— Н-не знаю, — пожал плечами я, внезапно осознав, что мама так и не перезвонила. — Тысяч пятнадцать, наверное.
— Это вряд ли, — прищурился Леха. — Тысяч десять максимум, я думаю. Хорошо, конечно, что твоей мамусечке не нужно эту копейку считать, у нее есть сынку, который ее содержит, надо думать, на достойном уровне. А если бы не было тебя, жила б твоя маты, я так думаю, впроголодь.

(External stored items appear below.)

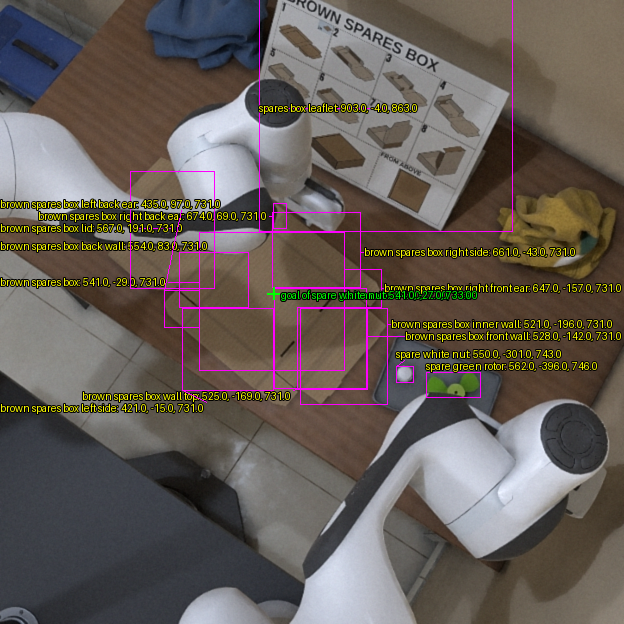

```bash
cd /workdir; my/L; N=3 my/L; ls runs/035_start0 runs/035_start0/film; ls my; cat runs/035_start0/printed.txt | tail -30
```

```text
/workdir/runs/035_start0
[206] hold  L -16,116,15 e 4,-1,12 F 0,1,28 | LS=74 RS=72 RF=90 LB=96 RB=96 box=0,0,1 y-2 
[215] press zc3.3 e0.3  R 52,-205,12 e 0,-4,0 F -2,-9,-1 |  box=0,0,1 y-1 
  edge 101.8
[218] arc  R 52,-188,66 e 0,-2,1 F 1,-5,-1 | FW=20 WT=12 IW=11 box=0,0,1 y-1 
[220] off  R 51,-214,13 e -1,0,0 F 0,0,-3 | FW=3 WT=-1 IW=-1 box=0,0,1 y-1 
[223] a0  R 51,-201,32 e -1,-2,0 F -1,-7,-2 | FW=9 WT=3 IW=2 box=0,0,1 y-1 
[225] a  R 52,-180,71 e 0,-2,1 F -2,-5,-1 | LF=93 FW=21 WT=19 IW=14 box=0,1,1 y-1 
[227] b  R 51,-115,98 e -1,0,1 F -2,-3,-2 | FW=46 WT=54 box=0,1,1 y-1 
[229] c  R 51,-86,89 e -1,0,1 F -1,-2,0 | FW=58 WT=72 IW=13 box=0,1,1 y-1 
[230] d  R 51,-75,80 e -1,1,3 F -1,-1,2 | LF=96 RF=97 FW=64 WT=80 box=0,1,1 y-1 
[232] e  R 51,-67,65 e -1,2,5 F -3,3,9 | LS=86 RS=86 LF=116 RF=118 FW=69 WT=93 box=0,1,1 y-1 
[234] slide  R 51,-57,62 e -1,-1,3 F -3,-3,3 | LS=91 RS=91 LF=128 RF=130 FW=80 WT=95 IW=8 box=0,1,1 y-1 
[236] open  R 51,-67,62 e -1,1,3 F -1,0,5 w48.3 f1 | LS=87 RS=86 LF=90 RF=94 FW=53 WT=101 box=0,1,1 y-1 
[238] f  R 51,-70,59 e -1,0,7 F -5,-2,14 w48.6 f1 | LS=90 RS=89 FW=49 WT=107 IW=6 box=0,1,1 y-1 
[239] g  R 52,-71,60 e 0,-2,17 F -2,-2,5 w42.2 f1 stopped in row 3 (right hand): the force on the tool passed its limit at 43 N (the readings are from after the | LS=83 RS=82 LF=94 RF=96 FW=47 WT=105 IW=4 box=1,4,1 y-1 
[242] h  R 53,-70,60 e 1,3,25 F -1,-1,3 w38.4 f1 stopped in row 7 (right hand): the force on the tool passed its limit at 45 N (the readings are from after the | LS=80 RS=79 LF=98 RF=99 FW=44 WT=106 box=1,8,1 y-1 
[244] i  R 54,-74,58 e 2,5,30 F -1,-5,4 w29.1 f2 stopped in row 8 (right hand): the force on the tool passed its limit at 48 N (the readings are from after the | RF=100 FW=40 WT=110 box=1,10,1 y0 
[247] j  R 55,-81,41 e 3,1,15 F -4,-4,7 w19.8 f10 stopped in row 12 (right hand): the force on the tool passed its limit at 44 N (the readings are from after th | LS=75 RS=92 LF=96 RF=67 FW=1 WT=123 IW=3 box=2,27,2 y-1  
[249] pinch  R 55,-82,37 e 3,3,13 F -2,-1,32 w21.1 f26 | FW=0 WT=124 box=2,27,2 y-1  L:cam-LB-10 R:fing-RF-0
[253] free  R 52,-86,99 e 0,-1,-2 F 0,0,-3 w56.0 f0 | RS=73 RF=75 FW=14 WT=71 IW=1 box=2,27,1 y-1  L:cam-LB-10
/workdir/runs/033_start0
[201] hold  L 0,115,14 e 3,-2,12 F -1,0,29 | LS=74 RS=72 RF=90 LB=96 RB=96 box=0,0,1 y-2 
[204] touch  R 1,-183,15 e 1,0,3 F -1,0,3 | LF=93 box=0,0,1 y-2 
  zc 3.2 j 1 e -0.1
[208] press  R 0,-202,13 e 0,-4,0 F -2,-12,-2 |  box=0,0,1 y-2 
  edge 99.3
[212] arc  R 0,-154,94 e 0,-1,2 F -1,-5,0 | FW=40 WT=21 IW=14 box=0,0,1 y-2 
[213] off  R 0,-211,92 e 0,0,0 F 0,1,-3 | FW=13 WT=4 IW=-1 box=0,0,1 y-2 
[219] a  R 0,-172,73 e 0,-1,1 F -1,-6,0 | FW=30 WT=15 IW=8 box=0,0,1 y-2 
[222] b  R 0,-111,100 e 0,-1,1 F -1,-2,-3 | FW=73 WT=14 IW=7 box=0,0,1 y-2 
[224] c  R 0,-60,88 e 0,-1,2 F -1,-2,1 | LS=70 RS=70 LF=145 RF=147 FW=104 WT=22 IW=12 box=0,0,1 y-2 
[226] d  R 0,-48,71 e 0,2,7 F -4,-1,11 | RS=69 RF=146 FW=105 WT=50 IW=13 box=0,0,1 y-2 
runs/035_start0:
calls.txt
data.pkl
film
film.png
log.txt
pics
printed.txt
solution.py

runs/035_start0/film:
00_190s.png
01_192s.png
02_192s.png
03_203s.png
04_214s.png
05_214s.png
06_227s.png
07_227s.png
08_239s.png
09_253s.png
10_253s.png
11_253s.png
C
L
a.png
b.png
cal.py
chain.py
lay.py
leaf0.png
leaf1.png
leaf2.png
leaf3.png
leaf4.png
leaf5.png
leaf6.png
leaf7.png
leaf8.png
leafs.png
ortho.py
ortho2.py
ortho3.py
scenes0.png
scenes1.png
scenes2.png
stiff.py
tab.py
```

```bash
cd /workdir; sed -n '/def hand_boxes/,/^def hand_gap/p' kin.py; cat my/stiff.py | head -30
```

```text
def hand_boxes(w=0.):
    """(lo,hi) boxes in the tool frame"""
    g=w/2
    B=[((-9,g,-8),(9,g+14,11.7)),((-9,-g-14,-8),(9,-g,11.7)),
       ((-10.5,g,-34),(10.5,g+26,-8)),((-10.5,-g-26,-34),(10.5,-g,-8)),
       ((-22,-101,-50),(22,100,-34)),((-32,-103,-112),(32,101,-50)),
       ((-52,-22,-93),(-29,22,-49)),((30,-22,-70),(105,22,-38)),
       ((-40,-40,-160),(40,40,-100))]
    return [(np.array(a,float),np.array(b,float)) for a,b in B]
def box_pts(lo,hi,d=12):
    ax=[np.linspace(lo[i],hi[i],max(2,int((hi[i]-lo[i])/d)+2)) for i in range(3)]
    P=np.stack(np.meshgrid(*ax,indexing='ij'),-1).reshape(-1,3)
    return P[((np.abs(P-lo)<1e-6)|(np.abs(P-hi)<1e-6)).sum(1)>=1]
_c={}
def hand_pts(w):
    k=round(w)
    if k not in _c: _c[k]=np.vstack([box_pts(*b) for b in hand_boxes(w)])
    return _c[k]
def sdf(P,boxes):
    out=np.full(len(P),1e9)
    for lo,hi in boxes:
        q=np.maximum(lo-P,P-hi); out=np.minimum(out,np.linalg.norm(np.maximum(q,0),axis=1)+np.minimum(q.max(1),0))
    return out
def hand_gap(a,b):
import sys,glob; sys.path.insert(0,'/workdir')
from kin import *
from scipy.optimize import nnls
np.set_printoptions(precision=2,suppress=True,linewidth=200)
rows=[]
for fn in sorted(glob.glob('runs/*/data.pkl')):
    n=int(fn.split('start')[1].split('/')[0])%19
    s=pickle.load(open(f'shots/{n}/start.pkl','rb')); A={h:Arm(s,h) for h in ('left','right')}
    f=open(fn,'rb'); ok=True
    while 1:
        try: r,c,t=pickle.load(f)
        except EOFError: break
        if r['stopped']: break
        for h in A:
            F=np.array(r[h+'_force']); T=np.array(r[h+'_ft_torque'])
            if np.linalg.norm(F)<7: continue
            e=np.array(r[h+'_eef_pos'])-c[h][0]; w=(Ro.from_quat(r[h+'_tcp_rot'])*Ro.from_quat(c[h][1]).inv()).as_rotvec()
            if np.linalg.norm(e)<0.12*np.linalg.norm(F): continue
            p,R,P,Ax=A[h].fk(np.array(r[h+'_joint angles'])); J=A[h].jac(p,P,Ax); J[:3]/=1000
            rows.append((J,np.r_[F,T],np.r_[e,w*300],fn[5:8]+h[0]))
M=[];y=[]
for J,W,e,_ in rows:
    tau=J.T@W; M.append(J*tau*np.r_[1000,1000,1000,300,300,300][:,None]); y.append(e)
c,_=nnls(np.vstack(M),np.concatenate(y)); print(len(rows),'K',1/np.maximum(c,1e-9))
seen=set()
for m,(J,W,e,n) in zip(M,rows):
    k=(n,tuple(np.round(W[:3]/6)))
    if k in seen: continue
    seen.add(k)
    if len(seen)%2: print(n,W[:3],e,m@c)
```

— Можно подумать, что у вас старики живут лучше! — фыркнул я, раздираемый желанием позвонить маме прямо сейчас и нежеланием делать это при Лехе.
— Не, у нас пенсии еще раза в два меньше! — радостно махнул рукой Чебан. — Только разговор не о том, у кого хуже. Разговор о том, как говориться, камо грядеши.
— Куда идешь? — автоматически перевел я. — Ну, и куда, по-твоему, мы идем?
— Назад, — пожал плечами Леха. — Назад, к совку. Это будет совершенно другой совок, совок без советов, без коммунистов, но он может быть даже хуже того, прежнего. И движение это ваше, к сожалению, неизбежно по двум причинам. Во-первых, потому что вы разрешили, вернее, не помешали вашему новому пастырю еще двенадцать лет вести вас, как стадо, за собой. А во-вторых, что почти все вы блеете в унисон, как раньше: «Одобрям-с!», и мнения тех, кто не согласен, даже подавлять не нужно, за этим громоподобным выражением стадного единства их просто не слышно.